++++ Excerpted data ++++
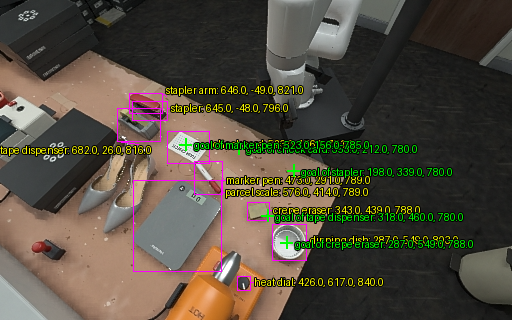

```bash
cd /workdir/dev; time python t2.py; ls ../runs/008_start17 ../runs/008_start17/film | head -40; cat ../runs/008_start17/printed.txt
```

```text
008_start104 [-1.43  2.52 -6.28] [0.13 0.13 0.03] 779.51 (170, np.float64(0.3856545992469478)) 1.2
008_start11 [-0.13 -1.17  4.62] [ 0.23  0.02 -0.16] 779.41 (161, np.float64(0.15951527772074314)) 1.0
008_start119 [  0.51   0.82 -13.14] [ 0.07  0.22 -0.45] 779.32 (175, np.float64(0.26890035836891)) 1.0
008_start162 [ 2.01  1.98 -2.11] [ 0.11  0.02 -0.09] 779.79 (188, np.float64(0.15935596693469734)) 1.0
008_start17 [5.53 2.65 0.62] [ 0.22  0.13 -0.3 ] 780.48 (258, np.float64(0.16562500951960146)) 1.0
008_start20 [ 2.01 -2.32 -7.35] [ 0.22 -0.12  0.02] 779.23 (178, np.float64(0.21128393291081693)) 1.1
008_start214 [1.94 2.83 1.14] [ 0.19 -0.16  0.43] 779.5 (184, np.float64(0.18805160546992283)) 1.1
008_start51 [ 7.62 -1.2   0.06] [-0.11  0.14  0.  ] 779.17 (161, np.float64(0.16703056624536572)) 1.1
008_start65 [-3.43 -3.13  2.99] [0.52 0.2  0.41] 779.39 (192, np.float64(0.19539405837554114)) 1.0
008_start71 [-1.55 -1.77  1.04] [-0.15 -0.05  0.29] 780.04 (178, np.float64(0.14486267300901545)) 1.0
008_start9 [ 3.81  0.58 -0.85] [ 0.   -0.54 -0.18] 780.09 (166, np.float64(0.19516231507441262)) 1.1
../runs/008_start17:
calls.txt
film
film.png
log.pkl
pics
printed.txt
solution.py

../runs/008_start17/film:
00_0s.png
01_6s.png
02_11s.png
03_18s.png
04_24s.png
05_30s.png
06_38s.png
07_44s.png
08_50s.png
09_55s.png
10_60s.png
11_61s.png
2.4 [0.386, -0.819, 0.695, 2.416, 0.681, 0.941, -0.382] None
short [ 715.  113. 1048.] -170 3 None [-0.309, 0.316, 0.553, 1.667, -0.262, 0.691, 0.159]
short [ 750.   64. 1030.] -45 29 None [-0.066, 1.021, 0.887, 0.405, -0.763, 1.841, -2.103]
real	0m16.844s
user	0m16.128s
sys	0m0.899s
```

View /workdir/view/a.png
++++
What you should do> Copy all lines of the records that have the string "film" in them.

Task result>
cd /workdir/dev; time python t2.py; ls ../runs/008_start17 ../runs/008_start17/film | head -40; cat ../runs/008_start17/printed.txt
film
film.png
../runs/008_start17/film:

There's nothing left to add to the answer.